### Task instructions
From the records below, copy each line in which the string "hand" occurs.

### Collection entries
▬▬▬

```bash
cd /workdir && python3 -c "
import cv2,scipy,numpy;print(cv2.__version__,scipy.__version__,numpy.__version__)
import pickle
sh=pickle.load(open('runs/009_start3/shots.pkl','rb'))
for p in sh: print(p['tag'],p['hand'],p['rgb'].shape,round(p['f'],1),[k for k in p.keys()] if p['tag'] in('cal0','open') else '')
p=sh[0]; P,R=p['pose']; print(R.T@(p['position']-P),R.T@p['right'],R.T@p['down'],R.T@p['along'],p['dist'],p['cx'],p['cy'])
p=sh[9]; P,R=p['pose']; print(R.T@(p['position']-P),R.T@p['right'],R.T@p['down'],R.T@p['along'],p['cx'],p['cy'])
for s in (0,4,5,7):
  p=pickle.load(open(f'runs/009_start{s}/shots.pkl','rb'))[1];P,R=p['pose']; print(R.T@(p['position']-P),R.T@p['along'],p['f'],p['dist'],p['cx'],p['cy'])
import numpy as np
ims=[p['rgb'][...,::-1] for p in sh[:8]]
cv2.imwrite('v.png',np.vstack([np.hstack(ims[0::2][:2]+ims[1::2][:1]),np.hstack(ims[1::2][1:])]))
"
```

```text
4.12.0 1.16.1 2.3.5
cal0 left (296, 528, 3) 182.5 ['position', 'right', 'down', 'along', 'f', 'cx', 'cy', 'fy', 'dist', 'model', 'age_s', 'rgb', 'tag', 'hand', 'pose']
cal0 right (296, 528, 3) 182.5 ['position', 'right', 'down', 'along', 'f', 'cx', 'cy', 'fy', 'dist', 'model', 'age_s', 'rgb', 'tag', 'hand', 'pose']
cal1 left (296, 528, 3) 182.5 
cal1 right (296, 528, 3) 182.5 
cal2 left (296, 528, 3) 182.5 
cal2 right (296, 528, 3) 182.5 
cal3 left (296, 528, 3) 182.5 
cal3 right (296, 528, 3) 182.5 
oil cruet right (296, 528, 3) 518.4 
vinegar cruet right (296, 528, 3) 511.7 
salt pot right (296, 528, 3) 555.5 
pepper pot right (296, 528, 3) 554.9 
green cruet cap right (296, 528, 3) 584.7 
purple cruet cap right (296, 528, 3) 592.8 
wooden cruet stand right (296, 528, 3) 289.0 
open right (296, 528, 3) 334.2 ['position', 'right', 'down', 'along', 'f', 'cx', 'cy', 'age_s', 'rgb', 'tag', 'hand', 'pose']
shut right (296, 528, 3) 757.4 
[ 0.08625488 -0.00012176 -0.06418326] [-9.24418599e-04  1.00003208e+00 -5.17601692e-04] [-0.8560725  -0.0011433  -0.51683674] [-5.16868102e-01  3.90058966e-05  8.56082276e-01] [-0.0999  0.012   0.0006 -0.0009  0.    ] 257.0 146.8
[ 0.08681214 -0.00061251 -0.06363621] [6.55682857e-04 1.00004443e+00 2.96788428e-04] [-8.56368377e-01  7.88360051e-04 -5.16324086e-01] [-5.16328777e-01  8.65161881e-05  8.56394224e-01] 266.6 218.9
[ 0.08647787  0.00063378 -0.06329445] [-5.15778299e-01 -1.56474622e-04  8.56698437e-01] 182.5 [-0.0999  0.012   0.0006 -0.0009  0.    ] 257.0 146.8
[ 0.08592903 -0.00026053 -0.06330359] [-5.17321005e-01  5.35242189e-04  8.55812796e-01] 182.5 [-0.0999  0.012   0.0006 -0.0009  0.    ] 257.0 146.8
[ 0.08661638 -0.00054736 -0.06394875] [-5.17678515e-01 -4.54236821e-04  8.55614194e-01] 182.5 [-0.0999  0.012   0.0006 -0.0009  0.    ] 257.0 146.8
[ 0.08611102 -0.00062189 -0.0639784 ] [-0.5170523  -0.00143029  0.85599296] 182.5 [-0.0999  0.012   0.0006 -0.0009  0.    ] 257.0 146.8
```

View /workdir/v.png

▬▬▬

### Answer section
for p in sh: print(p['tag'],p['hand'],p['rgb'].shape,round(p['f'],1),[k for k in p.keys()] if p['tag'] in('cal0','open') else '')
cal0 left (296, 528, 3) 182.5 ['position', 'right', 'down', 'along', 'f', 'cx', 'cy', 'fy', 'dist', 'model', 'age_s', 'rgb', 'tag', 'hand', 'pose']
cal0 right (296, 528, 3) 182.5 ['position', 'right', 'down', 'along', 'f', 'cx', 'cy', 'fy', 'dist', 'model', 'age_s', 'rgb', 'tag', 'hand', 'pose']
open right (296, 528, 3) 334.2 ['position', 'right', 'down', 'along', 'f', 'cx', 'cy', 'age_s', 'rgb', 'tag', 'hand', 'pose']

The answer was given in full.